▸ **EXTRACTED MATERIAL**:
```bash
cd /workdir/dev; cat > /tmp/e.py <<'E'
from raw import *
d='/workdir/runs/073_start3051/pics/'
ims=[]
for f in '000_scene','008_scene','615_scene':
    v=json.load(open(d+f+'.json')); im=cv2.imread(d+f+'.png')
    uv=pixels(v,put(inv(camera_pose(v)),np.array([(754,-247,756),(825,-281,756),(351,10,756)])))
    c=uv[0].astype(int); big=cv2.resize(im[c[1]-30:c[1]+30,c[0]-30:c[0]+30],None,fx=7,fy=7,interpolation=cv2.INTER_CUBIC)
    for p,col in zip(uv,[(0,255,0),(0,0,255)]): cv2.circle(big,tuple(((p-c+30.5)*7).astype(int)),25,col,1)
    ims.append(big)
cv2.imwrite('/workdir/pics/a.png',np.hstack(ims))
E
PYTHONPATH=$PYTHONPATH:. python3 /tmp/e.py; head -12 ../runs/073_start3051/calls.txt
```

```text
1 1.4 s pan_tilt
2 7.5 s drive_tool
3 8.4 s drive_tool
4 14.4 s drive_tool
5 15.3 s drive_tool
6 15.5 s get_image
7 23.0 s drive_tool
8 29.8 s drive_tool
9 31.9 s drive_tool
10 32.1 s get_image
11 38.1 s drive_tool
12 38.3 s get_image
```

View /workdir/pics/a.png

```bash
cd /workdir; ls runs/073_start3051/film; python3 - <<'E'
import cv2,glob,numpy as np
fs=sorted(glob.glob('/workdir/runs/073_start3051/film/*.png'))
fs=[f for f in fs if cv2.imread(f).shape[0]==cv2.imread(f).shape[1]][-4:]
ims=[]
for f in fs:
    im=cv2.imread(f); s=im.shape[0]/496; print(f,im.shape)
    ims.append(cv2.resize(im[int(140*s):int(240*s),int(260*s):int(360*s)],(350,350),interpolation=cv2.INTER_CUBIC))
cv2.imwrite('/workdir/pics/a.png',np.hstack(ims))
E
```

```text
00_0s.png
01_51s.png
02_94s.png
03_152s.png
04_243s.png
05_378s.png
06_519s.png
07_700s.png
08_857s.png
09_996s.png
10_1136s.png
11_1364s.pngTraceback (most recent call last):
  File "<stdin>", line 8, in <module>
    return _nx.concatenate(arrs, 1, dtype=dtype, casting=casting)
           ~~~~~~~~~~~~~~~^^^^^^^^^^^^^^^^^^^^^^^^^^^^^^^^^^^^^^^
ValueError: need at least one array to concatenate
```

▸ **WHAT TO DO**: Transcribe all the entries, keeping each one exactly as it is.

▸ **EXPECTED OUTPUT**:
```bash
cd /workdir/dev; cat > /tmp/e.py <<'E'
from raw import *
d='/workdir/runs/073_start3051/pics/'
ims=[]
for f in '000_scene','008_scene','615_scene':
    v=json.load(open(d+f+'.json')); im=cv2.imread(d+f+'.png')
    uv=pixels(v,put(inv(camera_pose(v)),np.array([(754,-247,756),(825,-281,756),(351,10,756)])))
    c=uv[0].astype(int); big=cv2.resize(im[c[1]-30:c[1]+30,c[0]-30:c[0]+30],None,fx=7,fy=7,interpolation=cv2.INTER_CUBIC)
    for p,col in zip(uv,[(0,255,0),(0,0,255)]): cv2.circle(big,tuple(((p-c+30.5)*7).astype(int)),25,col,1)
    ims.append(big)
cv2.imwrite('/workdir/pics/a.png',np.hstack(ims))
E
PYTHONPATH=$PYTHONPATH:. python3 /tmp/e.py; head -12 ../runs/073_start3051/calls.txt
```

```text
1 1.4 s pan_tilt
2 7.5 s drive_tool
3 8.4 s drive_tool
4 14.4 s drive_tool
5 15.3 s drive_tool
6 15.5 s get_image
7 23.0 s drive_tool
8 29.8 s drive_tool
9 31.9 s drive_tool
10 32.1 s get_image
11 38.1 s drive_tool
12 38.3 s get_image
```

View /workdir/pics/a.png

```bash
cd /workdir; ls runs/073_start3051/film; python3 - <<'E'
import cv2,glob,numpy as np
fs=sorted(glob.glob('/workdir/runs/073_start3051/film/*.png'))
fs=[f for f in fs if cv2.imread(f).shape[0]==cv2.imread(f).shape[1]][-4:]
ims=[]
for f in fs:
    im=cv2.imread(f); s=im.shape[0]/496; print(f,im.shape)
    ims.append(cv2.resize(im[int(140*s):int(240*s),int(260*s):int(360*s)],(350,350),interpolation=cv2.INTER_CUBIC))
cv2.imwrite('/workdir/pics/a.png',np.hstack(ims))
E
```

```text
00_0s.png
01_51s.png
02_94s.png
03_152s.png
04_243s.png
05_378s.png
06_519s.png
07_700s.png
08_857s.png
09_996s.png
10_1136s.png
11_1364s.pngTraceback (most recent call last):
  File "<stdin>", line 8, in <module>
    return _nx.concatenate(arrs, 1, dtype=dtype, casting=casting)
           ~~~~~~~~~~~~~~~^^^^^^^^^^^^^^^^^^^^^^^^^^^^^^^^^^^^^^^
ValueError: need at least one array to concatenate
```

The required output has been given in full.